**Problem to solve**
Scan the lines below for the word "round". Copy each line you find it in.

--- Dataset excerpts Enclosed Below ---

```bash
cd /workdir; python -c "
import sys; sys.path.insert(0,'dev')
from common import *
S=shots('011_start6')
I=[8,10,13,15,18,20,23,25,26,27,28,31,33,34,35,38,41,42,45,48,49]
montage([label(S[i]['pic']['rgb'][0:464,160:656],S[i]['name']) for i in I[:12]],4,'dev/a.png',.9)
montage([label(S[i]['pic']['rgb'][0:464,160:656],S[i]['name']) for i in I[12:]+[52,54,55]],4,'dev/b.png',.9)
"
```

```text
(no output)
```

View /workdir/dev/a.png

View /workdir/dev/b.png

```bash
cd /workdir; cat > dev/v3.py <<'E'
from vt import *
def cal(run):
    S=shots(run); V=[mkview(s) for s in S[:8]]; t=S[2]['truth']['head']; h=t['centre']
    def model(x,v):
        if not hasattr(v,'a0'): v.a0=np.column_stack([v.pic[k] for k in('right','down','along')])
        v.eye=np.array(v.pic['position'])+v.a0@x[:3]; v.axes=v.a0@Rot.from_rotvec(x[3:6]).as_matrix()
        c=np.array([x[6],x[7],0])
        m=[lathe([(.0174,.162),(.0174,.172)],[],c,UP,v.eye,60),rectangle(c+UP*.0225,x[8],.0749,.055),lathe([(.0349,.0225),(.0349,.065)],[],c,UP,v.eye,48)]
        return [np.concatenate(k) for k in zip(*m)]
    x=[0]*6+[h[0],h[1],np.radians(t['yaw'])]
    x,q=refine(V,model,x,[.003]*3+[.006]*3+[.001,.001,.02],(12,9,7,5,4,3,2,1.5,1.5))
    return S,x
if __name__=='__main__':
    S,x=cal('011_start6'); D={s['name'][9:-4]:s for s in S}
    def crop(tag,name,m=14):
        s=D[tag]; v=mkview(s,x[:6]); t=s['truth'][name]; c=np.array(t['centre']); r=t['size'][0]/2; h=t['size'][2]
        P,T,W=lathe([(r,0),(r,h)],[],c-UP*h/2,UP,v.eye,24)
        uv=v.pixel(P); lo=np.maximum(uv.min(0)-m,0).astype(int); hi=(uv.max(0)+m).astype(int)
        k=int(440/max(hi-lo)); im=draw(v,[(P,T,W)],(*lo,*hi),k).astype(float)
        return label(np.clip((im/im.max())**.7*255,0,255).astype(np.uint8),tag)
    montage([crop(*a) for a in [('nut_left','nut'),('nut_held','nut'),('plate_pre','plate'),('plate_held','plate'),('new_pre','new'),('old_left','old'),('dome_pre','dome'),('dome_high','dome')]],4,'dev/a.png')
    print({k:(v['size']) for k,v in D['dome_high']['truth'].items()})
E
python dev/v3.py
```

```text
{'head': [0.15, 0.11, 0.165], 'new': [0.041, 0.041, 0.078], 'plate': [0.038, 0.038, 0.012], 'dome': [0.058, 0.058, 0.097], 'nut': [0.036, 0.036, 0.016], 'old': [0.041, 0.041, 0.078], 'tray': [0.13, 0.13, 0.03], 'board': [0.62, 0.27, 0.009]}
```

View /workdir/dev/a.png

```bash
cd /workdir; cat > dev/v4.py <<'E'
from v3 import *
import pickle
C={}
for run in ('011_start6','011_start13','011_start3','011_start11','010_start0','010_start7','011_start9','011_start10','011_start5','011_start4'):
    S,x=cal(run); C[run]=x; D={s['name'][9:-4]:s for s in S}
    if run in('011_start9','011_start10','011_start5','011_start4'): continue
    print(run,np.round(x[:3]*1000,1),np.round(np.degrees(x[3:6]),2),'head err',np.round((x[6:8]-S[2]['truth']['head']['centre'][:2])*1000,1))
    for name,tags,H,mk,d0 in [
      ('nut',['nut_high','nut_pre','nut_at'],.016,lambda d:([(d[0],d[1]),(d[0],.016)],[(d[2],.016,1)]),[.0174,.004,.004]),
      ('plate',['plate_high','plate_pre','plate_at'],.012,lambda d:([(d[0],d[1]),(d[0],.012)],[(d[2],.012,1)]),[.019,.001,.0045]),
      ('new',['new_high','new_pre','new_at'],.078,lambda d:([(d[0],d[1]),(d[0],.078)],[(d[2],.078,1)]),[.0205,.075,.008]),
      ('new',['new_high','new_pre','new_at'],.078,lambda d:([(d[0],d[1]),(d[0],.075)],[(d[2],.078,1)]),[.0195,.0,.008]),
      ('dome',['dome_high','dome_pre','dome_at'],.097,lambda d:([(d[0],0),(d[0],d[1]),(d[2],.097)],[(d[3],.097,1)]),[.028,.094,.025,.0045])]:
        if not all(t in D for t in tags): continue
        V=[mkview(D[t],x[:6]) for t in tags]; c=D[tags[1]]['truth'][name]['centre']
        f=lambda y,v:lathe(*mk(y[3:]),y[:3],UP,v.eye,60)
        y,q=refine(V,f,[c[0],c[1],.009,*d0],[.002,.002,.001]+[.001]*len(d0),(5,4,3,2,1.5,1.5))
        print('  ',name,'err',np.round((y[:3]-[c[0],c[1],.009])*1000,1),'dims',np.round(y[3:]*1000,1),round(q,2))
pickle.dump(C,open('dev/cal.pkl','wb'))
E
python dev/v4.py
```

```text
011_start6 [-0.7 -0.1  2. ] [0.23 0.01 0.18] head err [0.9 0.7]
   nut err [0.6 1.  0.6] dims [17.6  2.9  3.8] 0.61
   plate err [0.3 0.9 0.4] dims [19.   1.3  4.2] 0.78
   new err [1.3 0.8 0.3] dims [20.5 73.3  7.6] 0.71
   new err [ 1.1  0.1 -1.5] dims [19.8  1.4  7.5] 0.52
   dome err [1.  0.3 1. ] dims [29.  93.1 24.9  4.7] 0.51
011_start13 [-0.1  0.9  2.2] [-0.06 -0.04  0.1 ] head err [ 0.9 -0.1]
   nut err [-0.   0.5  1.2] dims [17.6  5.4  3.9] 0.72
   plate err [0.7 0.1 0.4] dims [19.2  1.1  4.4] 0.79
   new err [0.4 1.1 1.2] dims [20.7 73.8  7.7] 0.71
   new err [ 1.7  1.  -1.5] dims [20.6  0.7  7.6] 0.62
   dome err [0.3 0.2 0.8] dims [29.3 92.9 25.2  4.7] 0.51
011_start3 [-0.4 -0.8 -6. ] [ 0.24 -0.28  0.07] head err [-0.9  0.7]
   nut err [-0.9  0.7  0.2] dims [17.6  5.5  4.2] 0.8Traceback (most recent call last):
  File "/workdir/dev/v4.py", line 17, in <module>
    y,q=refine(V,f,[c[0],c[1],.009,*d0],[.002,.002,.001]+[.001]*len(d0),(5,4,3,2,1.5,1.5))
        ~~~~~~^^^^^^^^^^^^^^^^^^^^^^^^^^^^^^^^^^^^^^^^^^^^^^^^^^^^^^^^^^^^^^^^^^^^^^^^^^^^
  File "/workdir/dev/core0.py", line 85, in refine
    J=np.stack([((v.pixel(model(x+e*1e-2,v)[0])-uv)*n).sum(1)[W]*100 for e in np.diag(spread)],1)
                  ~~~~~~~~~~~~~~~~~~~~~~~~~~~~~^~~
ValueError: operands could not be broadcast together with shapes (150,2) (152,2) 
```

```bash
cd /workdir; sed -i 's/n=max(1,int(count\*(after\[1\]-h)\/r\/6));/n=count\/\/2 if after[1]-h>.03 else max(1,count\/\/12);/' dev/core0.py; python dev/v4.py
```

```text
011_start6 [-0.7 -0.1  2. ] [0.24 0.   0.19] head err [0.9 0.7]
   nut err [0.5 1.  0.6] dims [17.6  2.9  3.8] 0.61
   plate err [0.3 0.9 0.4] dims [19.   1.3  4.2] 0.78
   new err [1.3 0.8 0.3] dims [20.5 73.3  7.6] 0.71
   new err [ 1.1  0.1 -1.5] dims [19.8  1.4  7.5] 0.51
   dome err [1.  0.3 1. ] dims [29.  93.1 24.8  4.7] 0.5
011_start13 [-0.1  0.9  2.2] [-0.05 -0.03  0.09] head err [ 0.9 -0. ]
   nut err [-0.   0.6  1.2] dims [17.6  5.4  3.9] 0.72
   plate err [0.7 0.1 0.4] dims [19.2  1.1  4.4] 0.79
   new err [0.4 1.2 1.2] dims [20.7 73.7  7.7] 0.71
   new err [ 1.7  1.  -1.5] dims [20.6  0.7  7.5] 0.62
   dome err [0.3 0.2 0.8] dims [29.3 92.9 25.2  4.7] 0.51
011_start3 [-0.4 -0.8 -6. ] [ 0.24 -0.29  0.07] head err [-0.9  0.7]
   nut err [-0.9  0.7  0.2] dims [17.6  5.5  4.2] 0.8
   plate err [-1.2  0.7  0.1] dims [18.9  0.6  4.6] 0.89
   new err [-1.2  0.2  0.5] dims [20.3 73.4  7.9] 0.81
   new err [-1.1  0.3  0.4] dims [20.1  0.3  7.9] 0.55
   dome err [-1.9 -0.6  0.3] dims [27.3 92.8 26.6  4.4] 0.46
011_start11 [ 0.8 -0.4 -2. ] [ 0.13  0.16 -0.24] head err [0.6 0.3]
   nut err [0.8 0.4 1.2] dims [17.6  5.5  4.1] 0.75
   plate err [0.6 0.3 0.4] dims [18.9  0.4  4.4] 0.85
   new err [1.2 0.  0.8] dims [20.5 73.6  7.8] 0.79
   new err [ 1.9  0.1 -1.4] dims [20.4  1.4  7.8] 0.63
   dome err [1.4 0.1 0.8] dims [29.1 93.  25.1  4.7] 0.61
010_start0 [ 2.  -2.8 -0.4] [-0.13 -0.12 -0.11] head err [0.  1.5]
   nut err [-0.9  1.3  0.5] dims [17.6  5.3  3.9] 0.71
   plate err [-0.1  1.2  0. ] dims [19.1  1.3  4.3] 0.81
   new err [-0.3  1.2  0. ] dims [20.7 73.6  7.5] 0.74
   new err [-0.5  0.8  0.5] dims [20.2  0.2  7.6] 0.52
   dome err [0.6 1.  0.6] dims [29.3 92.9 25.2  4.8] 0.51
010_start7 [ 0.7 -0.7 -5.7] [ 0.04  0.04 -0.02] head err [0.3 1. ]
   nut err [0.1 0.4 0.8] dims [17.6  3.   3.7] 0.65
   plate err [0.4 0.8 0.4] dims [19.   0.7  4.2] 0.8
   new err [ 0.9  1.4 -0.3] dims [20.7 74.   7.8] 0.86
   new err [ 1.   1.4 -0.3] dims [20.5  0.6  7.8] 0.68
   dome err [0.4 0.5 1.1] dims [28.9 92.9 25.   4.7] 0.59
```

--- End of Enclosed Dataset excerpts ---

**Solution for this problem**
    print(run,np.round(x[:3]*1000,1),np.round(np.degrees(x[3:6]),2),'head err',np.round((x[6:8]-S[2]['truth']['head']['centre'][:2])*1000,1))
        print('  ',name,'err',np.round((y[:3]-[c[0],c[1],.009])*1000,1),'dims',np.round(y[3:]*1000,1),round(q,2))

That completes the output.